その爆炎が消えた後にはいくつもの砕けた肉片が散らばっていた。
倒せたようだ。
『これで終わりだと思うか?』
俺はセラフに話しかける。
『あらあら、終わりだと思っているのかしら』
俺はセラフの言葉に肩を竦める。さっきまでは喋ることが出来ないほど集中していたようだが、今は随分と余裕があるようだ。
目の前の五人は殺したが、これで終わりだとは思えない。奴は自分たちをクローンだと言っていた。
――記憶を転写したクローン。
奥の神殿からわらわらと湧いてきてもおかしくないだろう。
『ふふん。それでどうするつもり?』
『分かっているだろう』
俺はドラゴンベインを動かし神殿へと突っ込む。
……。
そうだろうとは思っていたが予想通りだったようだ。突っ込んだ神殿には傷一つ無い。クローンを吹き飛ばすためにドラゴンベインの砲撃を何度も叩き込んだはずなのに無傷だ。
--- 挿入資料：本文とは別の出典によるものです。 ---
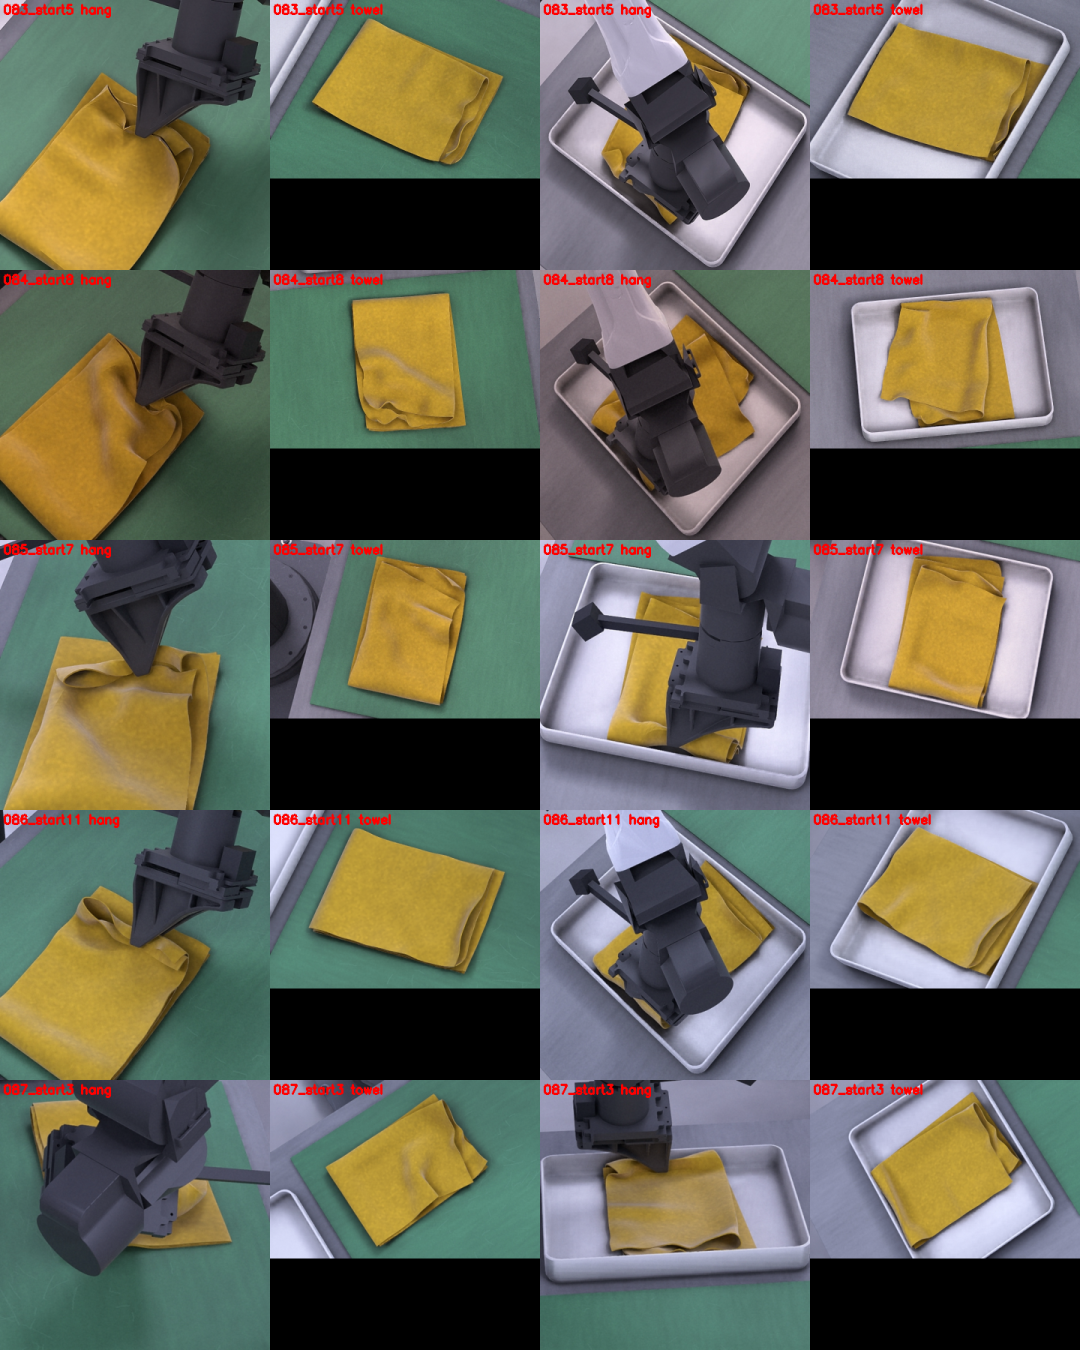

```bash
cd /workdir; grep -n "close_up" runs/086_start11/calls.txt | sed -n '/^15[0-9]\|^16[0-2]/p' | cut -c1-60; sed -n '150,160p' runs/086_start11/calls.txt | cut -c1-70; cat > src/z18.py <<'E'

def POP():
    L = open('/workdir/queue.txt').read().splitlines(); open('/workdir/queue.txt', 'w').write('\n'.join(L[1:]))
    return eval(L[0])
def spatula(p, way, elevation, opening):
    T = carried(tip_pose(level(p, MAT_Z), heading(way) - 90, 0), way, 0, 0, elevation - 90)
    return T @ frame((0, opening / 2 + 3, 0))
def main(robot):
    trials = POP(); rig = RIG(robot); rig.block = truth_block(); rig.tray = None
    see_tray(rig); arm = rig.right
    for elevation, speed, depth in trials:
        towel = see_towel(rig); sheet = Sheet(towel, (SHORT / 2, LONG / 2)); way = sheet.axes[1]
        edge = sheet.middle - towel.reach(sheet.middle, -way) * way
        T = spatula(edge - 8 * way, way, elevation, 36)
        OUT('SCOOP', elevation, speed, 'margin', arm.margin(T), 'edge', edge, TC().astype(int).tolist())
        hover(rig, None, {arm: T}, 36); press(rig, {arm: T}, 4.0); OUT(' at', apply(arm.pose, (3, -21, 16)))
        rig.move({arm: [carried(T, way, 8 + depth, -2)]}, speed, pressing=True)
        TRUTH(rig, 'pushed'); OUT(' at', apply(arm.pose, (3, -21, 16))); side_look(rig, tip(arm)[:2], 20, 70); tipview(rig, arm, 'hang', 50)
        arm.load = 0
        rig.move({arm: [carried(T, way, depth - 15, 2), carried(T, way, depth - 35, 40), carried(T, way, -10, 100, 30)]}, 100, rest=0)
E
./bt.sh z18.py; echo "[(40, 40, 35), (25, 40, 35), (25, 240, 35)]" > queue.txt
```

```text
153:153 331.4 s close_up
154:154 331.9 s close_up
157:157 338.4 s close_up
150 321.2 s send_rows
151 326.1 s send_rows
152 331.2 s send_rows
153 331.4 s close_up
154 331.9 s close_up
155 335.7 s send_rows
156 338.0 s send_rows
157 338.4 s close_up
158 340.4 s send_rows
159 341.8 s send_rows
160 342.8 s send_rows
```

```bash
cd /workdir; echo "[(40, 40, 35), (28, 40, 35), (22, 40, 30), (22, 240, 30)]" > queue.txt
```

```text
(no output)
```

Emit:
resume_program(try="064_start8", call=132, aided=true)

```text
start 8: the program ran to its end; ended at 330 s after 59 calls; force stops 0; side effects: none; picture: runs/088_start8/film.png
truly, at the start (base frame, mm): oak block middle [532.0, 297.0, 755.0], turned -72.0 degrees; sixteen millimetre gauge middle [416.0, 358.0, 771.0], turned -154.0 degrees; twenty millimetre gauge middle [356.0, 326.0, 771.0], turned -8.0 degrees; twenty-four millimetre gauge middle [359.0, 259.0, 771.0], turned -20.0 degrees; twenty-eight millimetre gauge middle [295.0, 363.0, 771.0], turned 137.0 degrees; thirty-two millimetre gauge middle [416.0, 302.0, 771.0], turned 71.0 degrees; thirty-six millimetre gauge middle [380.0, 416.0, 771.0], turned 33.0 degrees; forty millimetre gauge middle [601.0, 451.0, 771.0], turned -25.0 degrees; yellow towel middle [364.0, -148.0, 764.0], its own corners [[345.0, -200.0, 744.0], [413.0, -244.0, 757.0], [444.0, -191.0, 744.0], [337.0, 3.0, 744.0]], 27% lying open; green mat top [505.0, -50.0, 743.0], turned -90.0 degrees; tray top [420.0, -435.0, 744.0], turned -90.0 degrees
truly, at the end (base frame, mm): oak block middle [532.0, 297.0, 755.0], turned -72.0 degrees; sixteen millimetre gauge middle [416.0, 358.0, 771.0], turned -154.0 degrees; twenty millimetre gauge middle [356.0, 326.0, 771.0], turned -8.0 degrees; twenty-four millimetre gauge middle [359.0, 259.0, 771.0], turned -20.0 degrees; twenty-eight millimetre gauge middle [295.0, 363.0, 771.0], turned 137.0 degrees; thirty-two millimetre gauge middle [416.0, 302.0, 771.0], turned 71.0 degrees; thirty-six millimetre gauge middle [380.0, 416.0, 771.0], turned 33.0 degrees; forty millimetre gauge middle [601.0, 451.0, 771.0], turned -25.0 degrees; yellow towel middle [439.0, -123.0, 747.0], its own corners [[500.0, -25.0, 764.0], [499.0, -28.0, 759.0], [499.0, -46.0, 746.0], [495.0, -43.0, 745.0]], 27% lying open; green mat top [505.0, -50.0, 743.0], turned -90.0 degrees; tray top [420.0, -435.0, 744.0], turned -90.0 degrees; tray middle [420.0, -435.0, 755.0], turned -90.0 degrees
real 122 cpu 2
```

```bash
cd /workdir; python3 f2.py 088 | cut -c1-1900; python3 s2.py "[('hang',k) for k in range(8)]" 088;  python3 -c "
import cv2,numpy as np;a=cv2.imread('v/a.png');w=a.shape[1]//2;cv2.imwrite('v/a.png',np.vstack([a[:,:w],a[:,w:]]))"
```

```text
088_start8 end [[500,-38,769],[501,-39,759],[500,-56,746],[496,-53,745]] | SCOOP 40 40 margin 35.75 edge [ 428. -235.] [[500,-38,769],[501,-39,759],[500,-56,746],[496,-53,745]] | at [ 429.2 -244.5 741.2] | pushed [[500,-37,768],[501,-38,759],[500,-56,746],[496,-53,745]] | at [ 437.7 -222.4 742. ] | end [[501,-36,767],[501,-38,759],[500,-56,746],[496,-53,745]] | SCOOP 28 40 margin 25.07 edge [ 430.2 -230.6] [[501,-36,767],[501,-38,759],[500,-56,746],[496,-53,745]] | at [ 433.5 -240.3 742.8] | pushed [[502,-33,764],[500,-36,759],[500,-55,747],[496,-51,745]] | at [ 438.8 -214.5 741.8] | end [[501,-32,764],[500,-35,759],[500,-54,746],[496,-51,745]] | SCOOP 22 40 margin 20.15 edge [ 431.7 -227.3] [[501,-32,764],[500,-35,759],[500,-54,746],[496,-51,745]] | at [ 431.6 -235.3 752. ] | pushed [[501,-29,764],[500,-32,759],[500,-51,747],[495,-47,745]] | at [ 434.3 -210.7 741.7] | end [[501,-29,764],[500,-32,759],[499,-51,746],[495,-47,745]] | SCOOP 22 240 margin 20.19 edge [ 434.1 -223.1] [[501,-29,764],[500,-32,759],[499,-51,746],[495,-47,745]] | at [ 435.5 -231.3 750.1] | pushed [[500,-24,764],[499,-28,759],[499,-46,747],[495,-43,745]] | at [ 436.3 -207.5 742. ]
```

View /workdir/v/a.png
NM弾を使ったドラゴンベインの砲撃が無効化されるとは思えない。
建物を覆うようにシールドが張られている――とは思えない。
だとするならば、だ。
考えられることは一つしかない。
『ナノマシーンか』
『みたい。ふふん、随分と優秀で、随分と速くて、随分と強力な命令で動いているようね』
破壊しようとしても一瞬で再生してしまう建物。まるで魔法だ。
ドラゴンベインに乗ったまま神殿の中へと入る。
俺はゆっくりと砲塔を旋回させる。
『居るな』
『ふふん。そのようね』
並んでいる柱の陰に気配を感じる。俺はそこを狙うように砲塔を動かしながら進む。
「ばぁ! はっはっは、驚い……」
その柱の陰からピエロのような化粧を施した少年が現れる。次の瞬間、少年はドラゴンベインの砲撃によって柱ごと吹き飛んでいた。吹き飛んだはずの柱が、それが錯覚だったと思ってしまうほどの一瞬で元の姿に戻っていた。まるで柱が吹き飛んだという事実すら無かったかのようだ。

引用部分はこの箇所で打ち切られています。